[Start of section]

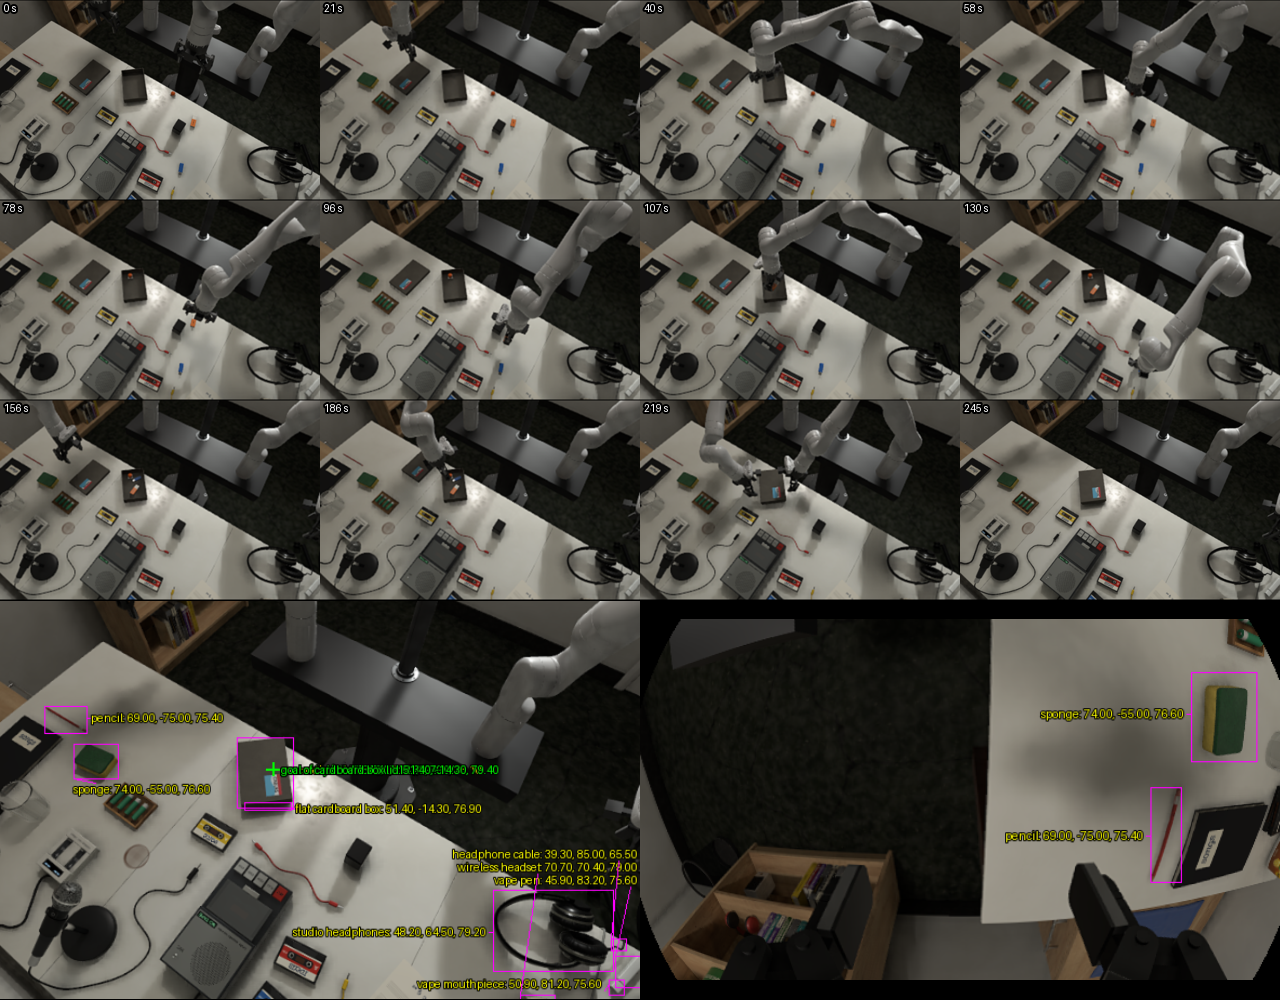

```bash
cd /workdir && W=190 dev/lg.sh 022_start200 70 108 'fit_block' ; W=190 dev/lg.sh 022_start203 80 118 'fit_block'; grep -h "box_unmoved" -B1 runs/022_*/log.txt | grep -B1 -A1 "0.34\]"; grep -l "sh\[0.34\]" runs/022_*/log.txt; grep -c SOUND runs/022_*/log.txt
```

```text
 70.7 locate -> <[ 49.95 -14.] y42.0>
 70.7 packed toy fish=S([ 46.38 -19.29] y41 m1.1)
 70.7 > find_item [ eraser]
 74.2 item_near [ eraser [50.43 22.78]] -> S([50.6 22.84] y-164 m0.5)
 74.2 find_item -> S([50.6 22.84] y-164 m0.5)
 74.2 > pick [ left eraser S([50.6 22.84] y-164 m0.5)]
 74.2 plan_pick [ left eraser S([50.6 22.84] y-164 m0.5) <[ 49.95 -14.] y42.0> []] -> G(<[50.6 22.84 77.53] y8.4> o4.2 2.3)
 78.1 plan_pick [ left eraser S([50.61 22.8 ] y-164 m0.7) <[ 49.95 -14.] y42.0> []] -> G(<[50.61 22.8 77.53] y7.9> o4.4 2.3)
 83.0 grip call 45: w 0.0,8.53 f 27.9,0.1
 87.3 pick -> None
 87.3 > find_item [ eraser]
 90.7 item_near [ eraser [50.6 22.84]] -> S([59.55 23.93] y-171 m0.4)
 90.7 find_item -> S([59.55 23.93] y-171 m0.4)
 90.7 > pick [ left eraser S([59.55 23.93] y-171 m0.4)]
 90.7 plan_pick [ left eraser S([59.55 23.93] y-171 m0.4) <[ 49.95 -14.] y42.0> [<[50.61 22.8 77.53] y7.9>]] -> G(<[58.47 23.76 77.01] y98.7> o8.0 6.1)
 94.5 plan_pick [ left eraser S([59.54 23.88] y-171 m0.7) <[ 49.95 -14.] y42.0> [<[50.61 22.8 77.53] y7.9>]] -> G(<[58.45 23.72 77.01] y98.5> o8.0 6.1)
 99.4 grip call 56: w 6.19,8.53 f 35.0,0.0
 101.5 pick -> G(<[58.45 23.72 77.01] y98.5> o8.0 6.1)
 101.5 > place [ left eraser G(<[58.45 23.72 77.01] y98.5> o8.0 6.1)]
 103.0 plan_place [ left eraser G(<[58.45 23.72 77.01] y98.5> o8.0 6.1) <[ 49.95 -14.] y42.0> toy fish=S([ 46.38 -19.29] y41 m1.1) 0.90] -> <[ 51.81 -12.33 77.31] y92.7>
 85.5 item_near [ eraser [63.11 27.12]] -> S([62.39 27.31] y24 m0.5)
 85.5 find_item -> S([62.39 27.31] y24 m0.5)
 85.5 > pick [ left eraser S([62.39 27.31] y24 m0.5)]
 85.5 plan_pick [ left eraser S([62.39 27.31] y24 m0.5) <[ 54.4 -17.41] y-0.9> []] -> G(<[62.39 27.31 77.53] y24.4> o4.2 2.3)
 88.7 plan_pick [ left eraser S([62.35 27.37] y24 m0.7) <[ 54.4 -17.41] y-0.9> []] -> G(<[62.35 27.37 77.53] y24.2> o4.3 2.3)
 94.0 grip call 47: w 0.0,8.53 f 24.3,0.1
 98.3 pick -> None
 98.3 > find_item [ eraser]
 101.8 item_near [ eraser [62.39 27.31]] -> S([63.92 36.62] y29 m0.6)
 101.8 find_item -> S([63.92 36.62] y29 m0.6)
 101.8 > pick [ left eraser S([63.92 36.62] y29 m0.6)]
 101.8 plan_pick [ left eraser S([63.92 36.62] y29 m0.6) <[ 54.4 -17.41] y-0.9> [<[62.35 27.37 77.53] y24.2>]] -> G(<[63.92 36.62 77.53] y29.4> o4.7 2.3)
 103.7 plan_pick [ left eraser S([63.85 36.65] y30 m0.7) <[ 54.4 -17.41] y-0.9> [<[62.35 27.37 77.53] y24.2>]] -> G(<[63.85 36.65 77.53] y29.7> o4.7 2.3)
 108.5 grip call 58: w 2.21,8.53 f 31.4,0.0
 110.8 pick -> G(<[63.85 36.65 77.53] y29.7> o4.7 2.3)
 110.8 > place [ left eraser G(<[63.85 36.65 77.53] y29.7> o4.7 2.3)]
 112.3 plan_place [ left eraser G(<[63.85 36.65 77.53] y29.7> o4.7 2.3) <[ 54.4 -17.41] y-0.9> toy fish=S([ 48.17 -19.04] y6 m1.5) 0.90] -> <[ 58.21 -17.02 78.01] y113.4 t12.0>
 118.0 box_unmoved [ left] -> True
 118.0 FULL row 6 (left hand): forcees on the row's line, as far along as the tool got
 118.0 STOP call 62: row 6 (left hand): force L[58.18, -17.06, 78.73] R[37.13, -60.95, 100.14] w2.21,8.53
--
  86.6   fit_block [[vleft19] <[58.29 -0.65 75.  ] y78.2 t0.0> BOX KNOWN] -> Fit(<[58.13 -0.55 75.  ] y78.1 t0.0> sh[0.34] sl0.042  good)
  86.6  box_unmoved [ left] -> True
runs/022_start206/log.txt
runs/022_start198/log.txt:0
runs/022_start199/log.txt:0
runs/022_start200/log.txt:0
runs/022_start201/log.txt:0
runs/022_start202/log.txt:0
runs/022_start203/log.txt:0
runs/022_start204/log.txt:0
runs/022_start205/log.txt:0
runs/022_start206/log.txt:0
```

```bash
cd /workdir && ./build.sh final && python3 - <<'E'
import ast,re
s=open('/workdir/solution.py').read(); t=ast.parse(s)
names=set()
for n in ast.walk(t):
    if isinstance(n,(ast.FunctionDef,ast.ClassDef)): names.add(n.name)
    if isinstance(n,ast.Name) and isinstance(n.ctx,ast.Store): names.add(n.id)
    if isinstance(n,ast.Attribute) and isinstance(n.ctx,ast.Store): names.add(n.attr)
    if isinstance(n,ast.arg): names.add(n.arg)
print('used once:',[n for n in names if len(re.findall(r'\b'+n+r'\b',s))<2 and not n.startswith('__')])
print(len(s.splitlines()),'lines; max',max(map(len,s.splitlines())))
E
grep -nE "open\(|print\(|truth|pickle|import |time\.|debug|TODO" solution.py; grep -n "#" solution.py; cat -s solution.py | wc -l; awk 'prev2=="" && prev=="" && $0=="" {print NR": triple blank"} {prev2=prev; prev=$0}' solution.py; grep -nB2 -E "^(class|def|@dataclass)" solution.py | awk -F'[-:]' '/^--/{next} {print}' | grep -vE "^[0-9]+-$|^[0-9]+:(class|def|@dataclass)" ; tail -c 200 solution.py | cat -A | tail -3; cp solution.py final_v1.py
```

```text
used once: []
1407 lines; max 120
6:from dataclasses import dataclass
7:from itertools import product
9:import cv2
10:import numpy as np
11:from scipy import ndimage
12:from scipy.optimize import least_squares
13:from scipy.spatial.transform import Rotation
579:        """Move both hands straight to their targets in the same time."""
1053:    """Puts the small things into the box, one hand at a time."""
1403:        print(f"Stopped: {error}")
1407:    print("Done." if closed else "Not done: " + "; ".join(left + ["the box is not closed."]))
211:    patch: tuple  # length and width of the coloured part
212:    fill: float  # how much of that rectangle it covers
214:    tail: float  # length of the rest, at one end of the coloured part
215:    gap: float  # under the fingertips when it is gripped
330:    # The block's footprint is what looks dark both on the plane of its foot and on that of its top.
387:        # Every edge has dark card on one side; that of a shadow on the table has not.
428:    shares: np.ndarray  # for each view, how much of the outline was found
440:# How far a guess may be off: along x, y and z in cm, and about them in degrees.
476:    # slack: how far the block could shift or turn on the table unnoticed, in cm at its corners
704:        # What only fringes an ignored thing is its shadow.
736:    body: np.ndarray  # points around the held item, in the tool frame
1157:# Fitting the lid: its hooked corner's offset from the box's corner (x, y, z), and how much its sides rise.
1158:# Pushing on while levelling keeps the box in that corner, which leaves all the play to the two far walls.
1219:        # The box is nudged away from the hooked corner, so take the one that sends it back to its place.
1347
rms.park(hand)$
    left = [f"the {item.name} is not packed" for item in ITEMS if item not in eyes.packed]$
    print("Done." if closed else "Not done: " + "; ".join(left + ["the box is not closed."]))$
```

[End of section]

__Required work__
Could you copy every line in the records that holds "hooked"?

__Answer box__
1157:# Fitting the lid: its hooked corner's offset from the box's corner (x, y, z), and how much its sides rise.
1219:        # The box is nudged away from the hooked corner, so take the one that sends it back to its place.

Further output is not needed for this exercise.